I lay out the responsibilities of roles such as the Senior Responsible Owner, the Programme Board, the Programme Manager, Business Change Managers, Business Change Teams and Programme Office. I also consider the attributes you need to look for in the people you ask to fill each of the roles: after all, people have different strengths, skills and experience, and you want the right person in the right role.
The basic organization model for a programme is simple.
The Sponsoring Group appoints a Senior Responsible Owner (SRO) as part of the Identifying a Programme process and a Programme Manager reports directly to that SRO. At the same time a number of Business Change Managers, who work in business as usual, also report to the SRO. The Programme Manager, or the team Defining the Programme, put more detail on the organizational structure. I explain this process in Chapter 7 and if you want to check out an organizational diagram, take a look at Figure 7-3.
Before I describe the specific programme roles in the following section, here are two real-world examples for you to mull over. Note that the organization structure of a programme can range from being extremely simple through to very sophisticated, even complex. No standard right answer exists; you have to evolve a structure that works for your programme and its culture.
Although the firm was keeping the front of the old building, managers were completely redeveloping and extending it. I don't want you to imagine that this was just a simple project to add a few new offices; a tremendous amount of technology was involved. (Just to give you a feel for the size of this programme, the building is so famous that I guess if you switched on a TV virtually anywhere in the world, within an hour or so pictures of this building would be broadcast.)
I went for a briefing on this programme. The Programme Manager drew the organization structure for me. He completely filled a flipchart with roles and structures (committees) with interlinking loops and swirls. It took the best part of an hour for him to describe the structure, and, frankly, by the end of it I simply didn't understand what was going on. It wasn't that he hadn't described the organization clearly; it was just that it was too complex.
In contrast, here's an example of a loose programme. While still big – the programme budget was of the order of £1 billion – what made this programme different is that the vast majority of the expenditure was in a single very large project. The rest of the programme still had its complexities; it affected organizations in 13 or 14 different countries. Yet just three people organized this programme. The Programme Manager had only two assistants, who were graduates on secondment for a year. Because it was a loose programme, the Programme Manager could keep in touch with all its different elements with this tiny team.
Create a programme organization structure that's appropriate for your circumstances.
In this section, I look at the basic relationships between the main roles and provide a brief overview of each one. For a more detailed description of each role's responsibilities, check out the later section ‘Taking Responsibility’.
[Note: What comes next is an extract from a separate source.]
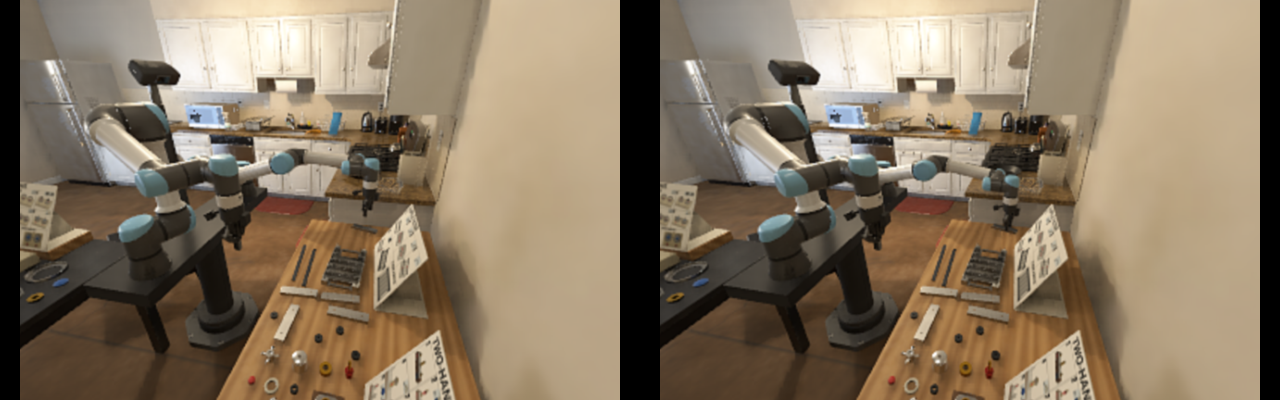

Figure 9-1 shows the classic structure for a programme. Of course, this diagram is basic and your own programme may well require a much more complex structure. On second thoughts, complex is quite a negative term; I prefer to say that your structure may be much ‘richer’.
I now give you a quick overview of each of these roles.
A programme is of strategic importance, so you need the executive level commitment that comes from the Sponsoring Group.
The SRO is one of the members of the Sponsoring Group. Senior Responsible Owner is a strange term, but it is widely used. If it doesn't fit with your culture, you can substitute the term Programme Director (see the nearby sidebar ‘What's in a name?’).
The SRO needs to get together with the other key managers within the programme, most likely called a Programme Board. The Programme Board reports to the SRO. The members of the Board can, for example, include Business Change Managers, and so the Programme Board gives a level of business involvement to the programme. Probably the Programme Board establishes the governance for the programme. Its purpose is to drive the programme forward and deliver outcomes and benefits.
The programme has to do more than deliver a capability: it has to exploit that capability in order to achieve strategic outcomes and benefits. Business Change Managers make this happen.
Note that I say ‘managers’. Very rarely does a programme have only one Business Change Manager. Usually, each area affected by the programme has one Business Change Manager.
Despite having a number of Business Change Managers, even more people are likely to be involved in business change.
Each Business Change Manager is likely to be supported by a Business Change Team. Together they create new business structures, new operations and new working practices.
The Programme Office is the custodian of the standards used to execute projects. But it also gives supporting and guidance to projects. Furthermore, the Programme Office may be the home of governance and control, and if so it needs to remain independent of initiatives.
Therefore, a large Programme Office can have a number of discrete elements.
Projects are likely to have Project Boards, from where a project is directed. A Project Board may exist for each project or perhaps look at several related projects. I don't examine the role of Project Board in any more detail here.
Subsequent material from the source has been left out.